Standpunkt zum Artikel TV-Produktionen // Schrumpfende Spielräume
Von Hans-Werner Honert, Geschäftsführer der Saxonia Media Filmproduktion GmbH

Die Misere beginnt mit der Trennung von Controllern und Kreativen. Wichtig ist deren Arbeitsteilung bei einem gemeinsamen Projekt. Es geht hier um Gemeinsamkeit und nicht um Hierarchie. Begeistern sich beide für eine Idee, ist das der Anfang des gemeinsamen Weges zur Realisierung.

"Mit viel Geld kann jeder“, war die Aussage eines alten erfolgreichen Filmarchitekten. „Machst du den Film für dich und nicht fürs Publikum, kauf dir ein Stück Leinwand, mal ein Bild, das ist billiger“, sagte während meines Studiums ein Altmeister des Kinos zu mir. Der freiwillige Gang ins Kino oder das freiwillige Einschalten des Fernsehgerätes bringt das Geld, das wir für unsere Filme brauchen. Es ist eine Binsenweisheit, dass Filme mit einem kleinen Budget Welterfolge wurden und sehr teure Filme floppten.
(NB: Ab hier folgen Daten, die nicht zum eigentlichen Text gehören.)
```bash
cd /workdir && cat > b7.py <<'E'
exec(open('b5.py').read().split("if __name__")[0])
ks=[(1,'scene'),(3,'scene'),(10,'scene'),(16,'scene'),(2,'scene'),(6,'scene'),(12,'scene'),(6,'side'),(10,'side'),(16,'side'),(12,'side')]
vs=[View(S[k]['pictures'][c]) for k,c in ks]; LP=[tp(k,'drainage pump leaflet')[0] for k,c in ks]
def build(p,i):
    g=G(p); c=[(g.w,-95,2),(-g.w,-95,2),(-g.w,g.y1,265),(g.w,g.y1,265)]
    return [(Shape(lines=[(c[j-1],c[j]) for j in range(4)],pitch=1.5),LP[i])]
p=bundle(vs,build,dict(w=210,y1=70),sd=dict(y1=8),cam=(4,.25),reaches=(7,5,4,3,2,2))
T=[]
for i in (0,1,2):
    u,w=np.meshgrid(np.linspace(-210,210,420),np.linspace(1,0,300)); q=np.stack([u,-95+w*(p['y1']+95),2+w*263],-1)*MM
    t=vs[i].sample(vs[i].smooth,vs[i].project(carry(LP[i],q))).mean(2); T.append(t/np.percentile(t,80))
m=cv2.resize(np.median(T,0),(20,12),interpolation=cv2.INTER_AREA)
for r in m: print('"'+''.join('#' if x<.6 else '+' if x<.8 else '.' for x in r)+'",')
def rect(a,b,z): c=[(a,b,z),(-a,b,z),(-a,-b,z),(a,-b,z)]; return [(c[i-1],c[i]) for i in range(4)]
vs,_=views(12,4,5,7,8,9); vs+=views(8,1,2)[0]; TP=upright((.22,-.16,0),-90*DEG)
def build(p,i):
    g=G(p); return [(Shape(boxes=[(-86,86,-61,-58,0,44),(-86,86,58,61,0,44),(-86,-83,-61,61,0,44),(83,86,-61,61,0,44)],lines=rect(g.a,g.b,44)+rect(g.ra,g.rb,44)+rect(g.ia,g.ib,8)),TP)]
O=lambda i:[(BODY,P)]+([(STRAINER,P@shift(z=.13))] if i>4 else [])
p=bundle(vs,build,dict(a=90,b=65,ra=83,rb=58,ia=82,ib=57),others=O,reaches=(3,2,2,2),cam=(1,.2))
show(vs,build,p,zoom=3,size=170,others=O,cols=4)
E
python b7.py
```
Also steht am Anfang die Idee, die man einem Massenpublikum schenken will. Natürlich kann man auch nur die Hosen herunterlassen in der Hoffnung, genügend Leute bleiben stehen. Das wurde früher auf den Jahrmärkten so praktiziert, und wir erleben das auch heute noch im Kino und im Fernsehen. Tradition eben, das sage ich ohne Häme. Bleibt nun im Fernsehen der Programmumfang erhalten und die Budgets sinken, muss man das zur Kenntnis nehmen. Herausgefordert sind hier die Programmierer und Programmmacher: Wie viele billige Talks braucht der Zuschauer, wie viele Reihen, wie viele teure Events usw.?

Die Programmmacher wissen, dass der Dreh kein Experimentierfeld ist, sondern disziplinierte, harte, professionelle, kreative Arbeit. Je professioneller, desto höher der Production Value. Professionalität heißt auch zu erkennen, welches Minimum bei welchen Produktionsbedingungen notwendig ist. Unter das Minimum darf man nicht gehen. Das bezieht sich auf die Drehtage, die Ausstattung usw. und verhält sich in den verschiedenen Genres natürlich unterschiedlich. Deshalb ist die gemeinsame Arbeit von Controllern und Kreativen entscheidend. Sprechen sie nicht die gleiche Sprache, wird es teuer – oder es kommt am Ende ein schlechter Film dabei heraus.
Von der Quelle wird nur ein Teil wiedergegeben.